SCENT, SCIENCE, AND THE AMAZING WAYS DOGS PERCEIVE THE WORLD

Misses the mark.

A reprise of the 2013 adult book of the same name, now for young readers.

When author Warren gets a German shepherd puppy, she wants a dog that will lie under her desk quietly as her former dog, the gentle Zev, did. So she is horrified to discover that puppy Solo is a “jackass”—a no-manners, bullying, uncontrollable bundle of energy. But Warren loves research, and her investigations lead her to a group of people who train dogs to sniff out missing dead people—a task it seems Solo’s personality traits are tailor-made for.

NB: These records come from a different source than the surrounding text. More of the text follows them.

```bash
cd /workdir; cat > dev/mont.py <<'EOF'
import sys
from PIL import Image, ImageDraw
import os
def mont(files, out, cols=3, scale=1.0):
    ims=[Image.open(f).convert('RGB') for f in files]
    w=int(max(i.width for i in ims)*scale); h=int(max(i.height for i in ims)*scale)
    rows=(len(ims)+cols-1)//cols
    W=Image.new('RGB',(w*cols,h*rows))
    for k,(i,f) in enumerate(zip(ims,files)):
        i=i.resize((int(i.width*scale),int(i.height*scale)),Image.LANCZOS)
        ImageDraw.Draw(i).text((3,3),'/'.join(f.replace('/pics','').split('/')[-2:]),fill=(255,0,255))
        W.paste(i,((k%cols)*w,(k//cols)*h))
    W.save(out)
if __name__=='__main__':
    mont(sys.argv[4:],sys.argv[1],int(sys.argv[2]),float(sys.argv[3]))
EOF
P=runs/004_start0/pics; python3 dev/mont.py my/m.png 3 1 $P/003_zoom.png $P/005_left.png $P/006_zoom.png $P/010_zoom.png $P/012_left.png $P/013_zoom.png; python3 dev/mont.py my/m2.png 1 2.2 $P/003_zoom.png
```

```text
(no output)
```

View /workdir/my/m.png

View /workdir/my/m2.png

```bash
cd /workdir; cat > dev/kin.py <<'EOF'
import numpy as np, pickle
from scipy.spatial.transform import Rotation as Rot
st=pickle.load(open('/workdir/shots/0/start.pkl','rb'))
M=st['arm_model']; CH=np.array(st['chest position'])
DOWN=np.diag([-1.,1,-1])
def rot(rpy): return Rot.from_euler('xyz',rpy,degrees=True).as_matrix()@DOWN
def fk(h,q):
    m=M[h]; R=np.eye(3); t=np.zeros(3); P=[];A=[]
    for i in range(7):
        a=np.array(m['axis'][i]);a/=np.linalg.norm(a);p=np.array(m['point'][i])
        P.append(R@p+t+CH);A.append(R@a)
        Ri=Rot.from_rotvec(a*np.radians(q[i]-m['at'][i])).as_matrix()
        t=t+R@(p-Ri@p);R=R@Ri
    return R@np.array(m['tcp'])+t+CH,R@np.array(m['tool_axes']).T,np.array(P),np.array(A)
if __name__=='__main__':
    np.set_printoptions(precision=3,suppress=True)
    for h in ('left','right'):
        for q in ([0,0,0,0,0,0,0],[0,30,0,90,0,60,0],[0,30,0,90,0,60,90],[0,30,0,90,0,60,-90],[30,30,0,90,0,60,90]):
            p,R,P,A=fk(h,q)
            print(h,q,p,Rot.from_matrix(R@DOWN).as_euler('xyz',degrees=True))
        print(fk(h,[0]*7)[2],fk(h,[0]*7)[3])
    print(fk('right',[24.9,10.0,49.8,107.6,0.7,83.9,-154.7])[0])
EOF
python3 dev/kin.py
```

Warren details the training she and Solo undergo to achieve certification, and she does a commendable job of conveying to readers the perseverance needed to achieve goals. The narrative flow isn’t seamless, though, containing odd, jerky segues. Additionally, despite the promise of the subtitle, the story is heavily focused on the use of dogs in law enforcement and war, which becomes both tedious and a downer. The machismo culture subtly filters into the narrative (“Teaching him to not be a wimp helped me not be a wimp”), which gives it all a dated feel. Sidebars offer occasional adjunct information, more or less successfully (DNA, physiology of smell), and there are plenty of black-and-white photos of dogs, trainers, and handlers (all the humans seem to be white). The lasting impression, however, is one of human aggression, not the dog’s amazing nose.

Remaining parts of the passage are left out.